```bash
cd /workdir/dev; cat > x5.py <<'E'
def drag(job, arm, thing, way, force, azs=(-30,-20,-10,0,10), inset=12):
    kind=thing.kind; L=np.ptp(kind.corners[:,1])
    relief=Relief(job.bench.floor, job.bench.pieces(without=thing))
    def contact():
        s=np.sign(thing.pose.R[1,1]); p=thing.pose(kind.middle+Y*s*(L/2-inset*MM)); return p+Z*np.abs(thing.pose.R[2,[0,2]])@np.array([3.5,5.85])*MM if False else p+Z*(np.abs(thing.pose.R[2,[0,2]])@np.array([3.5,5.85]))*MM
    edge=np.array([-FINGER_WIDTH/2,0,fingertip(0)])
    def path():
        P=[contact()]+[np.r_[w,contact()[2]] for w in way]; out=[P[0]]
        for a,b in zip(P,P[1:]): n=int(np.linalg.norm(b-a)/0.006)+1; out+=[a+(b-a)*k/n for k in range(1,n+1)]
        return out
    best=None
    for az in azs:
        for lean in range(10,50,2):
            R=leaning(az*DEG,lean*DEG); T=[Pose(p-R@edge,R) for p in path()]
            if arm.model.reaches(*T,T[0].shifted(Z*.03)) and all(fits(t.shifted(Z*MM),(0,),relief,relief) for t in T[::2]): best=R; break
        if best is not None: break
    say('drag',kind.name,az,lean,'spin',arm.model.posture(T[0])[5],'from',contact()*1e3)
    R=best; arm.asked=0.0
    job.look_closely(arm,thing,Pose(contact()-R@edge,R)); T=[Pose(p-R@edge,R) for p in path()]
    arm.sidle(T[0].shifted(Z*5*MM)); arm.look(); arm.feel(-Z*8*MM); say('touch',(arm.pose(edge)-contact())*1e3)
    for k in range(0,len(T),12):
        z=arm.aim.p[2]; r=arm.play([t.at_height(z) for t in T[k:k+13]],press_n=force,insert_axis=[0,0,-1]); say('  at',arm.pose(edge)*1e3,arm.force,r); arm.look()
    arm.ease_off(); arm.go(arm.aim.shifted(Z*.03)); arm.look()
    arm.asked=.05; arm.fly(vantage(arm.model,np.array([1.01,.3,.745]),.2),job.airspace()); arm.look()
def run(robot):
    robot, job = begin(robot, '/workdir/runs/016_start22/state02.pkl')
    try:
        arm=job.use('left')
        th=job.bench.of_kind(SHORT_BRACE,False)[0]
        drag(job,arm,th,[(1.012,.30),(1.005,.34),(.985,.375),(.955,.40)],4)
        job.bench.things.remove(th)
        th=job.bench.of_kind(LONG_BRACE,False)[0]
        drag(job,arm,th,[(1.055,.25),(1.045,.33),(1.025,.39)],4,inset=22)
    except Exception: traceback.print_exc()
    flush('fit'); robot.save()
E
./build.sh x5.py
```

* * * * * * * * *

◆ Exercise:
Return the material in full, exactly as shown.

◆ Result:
```bash
cd /workdir/dev; cat > x5.py <<'E'
def drag(job, arm, thing, way, force, azs=(-30,-20,-10,0,10), inset=12):
    kind=thing.kind; L=np.ptp(kind.corners[:,1])
    relief=Relief(job.bench.floor, job.bench.pieces(without=thing))
    def contact():
        s=np.sign(thing.pose.R[1,1]); p=thing.pose(kind.middle+Y*s*(L/2-inset*MM)); return p+Z*np.abs(thing.pose.R[2,[0,2]])@np.array([3.5,5.85])*MM if False else p+Z*(np.abs(thing.pose.R[2,[0,2]])@np.array([3.5,5.85]))*MM
    edge=np.array([-FINGER_WIDTH/2,0,fingertip(0)])
    def path():
        P=[contact()]+[np.r_[w,contact()[2]] for w in way]; out=[P[0]]
        for a,b in zip(P,P[1:]): n=int(np.linalg.norm(b-a)/0.006)+1; out+=[a+(b-a)*k/n for k in range(1,n+1)]
        return out
    best=None
    for az in azs:
        for lean in range(10,50,2):
            R=leaning(az*DEG,lean*DEG); T=[Pose(p-R@edge,R) for p in path()]
            if arm.model.reaches(*T,T[0].shifted(Z*.03)) and all(fits(t.shifted(Z*MM),(0,),relief,relief) for t in T[::2]): best=R; break
        if best is not None: break
    say('drag',kind.name,az,lean,'spin',arm.model.posture(T[0])[5],'from',contact()*1e3)
    R=best; arm.asked=0.0
    job.look_closely(arm,thing,Pose(contact()-R@edge,R)); T=[Pose(p-R@edge,R) for p in path()]
    arm.sidle(T[0].shifted(Z*5*MM)); arm.look(); arm.feel(-Z*8*MM); say('touch',(arm.pose(edge)-contact())*1e3)
    for k in range(0,len(T),12):
        z=arm.aim.p[2]; r=arm.play([t.at_height(z) for t in T[k:k+13]],press_n=force,insert_axis=[0,0,-1]); say('  at',arm.pose(edge)*1e3,arm.force,r); arm.look()
    arm.ease_off(); arm.go(arm.aim.shifted(Z*.03)); arm.look()
    arm.asked=.05; arm.fly(vantage(arm.model,np.array([1.01,.3,.745]),.2),job.airspace()); arm.look()
def run(robot):
    robot, job = begin(robot, '/workdir/runs/016_start22/state02.pkl')
    try:
        arm=job.use('left')
        th=job.bench.of_kind(SHORT_BRACE,False)[0]
        drag(job,arm,th,[(1.012,.30),(1.005,.34),(.985,.375),(.955,.40)],4)
        job.bench.things.remove(th)
        th=job.bench.of_kind(LONG_BRACE,False)[0]
        drag(job,arm,th,[(1.055,.25),(1.045,.33),(1.025,.39)],4,inset=22)
    except Exception: traceback.print_exc()
    flush('fit'); robot.save()
E
./build.sh x5.py
```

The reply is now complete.